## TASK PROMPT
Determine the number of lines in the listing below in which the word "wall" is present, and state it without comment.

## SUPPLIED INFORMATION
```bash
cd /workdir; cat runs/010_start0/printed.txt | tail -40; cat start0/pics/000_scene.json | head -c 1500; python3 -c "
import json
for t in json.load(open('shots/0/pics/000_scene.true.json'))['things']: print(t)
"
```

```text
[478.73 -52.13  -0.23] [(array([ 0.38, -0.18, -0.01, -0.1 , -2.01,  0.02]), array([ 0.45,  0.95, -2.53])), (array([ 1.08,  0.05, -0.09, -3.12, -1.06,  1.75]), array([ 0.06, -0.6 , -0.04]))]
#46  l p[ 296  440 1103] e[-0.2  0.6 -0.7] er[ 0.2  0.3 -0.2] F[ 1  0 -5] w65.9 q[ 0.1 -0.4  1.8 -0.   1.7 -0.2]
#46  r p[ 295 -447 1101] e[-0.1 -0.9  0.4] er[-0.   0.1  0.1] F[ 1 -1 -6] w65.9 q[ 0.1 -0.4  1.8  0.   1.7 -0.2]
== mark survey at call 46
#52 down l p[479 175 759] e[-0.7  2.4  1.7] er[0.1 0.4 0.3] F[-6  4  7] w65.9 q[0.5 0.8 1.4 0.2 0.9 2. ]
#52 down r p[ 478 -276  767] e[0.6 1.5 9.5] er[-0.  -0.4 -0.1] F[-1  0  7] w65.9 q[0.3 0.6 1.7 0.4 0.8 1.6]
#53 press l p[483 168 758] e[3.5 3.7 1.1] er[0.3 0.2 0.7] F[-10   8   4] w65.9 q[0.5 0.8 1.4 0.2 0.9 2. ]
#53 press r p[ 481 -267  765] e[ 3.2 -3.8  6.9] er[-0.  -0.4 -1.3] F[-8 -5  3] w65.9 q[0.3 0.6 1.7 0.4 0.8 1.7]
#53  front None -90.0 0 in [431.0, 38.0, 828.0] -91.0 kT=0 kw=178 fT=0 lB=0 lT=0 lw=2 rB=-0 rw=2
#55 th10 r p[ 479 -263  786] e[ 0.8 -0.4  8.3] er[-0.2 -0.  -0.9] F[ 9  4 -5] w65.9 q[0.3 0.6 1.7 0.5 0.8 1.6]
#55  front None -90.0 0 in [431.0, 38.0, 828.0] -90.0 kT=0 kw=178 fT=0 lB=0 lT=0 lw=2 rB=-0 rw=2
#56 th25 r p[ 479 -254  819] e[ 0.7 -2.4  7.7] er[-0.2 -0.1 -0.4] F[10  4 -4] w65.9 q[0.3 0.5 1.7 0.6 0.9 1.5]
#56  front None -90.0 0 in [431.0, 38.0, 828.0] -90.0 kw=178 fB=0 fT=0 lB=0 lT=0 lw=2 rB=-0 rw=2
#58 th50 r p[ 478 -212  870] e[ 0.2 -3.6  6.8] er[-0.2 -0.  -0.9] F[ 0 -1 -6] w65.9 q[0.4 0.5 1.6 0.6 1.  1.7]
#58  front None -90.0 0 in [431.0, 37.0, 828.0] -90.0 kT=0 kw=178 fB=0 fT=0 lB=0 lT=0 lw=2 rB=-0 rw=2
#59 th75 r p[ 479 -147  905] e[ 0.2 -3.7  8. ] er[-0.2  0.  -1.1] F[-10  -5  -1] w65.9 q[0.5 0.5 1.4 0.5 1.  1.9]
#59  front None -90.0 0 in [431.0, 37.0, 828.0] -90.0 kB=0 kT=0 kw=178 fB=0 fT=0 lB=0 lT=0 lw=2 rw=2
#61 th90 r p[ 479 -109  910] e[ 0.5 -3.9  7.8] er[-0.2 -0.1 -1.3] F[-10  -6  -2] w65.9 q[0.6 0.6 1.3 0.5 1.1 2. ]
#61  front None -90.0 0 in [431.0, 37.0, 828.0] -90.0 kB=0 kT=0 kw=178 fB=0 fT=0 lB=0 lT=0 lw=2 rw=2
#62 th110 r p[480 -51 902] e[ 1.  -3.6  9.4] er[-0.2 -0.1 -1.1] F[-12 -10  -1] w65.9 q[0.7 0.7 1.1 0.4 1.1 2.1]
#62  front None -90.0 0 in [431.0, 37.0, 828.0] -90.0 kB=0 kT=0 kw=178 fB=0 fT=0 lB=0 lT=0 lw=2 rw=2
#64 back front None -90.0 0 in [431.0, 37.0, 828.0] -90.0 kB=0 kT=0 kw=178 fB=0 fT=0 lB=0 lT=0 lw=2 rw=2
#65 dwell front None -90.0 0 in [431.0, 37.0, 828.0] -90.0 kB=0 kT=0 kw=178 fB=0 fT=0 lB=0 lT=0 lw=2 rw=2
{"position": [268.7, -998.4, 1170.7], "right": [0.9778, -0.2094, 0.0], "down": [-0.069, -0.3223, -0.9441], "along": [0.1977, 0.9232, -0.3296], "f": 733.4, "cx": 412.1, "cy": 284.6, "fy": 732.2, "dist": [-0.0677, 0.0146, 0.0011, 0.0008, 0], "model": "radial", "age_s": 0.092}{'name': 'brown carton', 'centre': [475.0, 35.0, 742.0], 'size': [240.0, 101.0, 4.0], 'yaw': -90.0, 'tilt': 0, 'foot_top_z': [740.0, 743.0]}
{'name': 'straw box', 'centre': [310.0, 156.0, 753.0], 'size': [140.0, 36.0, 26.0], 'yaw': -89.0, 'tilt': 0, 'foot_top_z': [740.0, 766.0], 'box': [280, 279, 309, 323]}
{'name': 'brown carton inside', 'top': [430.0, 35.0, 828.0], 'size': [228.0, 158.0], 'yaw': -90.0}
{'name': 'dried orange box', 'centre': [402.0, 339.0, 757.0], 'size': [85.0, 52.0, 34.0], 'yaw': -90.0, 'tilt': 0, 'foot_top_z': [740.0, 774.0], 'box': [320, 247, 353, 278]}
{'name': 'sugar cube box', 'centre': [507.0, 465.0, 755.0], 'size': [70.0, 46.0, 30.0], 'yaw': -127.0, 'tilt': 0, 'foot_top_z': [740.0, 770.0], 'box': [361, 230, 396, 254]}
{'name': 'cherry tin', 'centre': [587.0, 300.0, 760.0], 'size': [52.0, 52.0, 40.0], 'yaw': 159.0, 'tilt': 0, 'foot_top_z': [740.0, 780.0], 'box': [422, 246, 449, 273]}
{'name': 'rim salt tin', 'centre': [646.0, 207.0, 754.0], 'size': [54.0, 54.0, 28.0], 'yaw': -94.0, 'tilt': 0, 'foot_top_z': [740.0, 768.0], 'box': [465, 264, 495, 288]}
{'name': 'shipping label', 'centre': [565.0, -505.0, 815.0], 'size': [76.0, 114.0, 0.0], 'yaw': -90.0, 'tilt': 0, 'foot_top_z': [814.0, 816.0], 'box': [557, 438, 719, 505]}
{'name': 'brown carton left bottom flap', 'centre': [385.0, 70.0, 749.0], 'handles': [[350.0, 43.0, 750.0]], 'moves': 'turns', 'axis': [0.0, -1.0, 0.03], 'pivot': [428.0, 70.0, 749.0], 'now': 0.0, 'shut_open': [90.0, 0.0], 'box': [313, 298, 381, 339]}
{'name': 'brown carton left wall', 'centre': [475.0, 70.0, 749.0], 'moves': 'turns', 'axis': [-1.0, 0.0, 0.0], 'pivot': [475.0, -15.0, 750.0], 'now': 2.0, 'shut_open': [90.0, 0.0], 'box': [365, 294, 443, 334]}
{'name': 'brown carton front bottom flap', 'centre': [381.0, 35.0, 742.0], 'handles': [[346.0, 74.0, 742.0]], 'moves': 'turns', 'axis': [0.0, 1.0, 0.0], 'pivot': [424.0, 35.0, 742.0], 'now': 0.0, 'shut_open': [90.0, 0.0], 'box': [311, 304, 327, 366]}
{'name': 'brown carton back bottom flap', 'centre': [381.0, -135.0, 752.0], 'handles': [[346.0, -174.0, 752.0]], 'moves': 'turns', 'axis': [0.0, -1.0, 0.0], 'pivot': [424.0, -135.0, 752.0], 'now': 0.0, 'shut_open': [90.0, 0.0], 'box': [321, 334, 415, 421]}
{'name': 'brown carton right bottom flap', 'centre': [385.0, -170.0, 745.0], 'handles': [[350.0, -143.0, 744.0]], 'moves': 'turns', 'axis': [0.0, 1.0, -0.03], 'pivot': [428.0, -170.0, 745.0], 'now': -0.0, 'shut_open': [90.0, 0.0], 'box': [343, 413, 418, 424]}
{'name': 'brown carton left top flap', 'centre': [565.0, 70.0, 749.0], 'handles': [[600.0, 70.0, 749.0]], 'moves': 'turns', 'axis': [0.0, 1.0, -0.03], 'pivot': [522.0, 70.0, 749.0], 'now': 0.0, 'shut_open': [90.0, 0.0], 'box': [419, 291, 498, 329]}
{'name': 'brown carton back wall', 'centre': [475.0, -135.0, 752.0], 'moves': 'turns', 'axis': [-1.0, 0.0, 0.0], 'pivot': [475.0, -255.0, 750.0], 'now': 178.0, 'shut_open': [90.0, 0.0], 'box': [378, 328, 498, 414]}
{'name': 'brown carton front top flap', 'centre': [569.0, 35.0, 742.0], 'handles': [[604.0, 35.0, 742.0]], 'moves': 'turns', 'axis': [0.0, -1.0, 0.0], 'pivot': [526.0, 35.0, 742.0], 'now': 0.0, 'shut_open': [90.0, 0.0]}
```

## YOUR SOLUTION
2